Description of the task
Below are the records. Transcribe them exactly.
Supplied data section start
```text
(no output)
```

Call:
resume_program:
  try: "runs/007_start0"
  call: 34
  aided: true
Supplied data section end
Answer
```text
(no output)
```

Call:
resume_program:
  try: "runs/007_start0"
  call: 34
  aided: true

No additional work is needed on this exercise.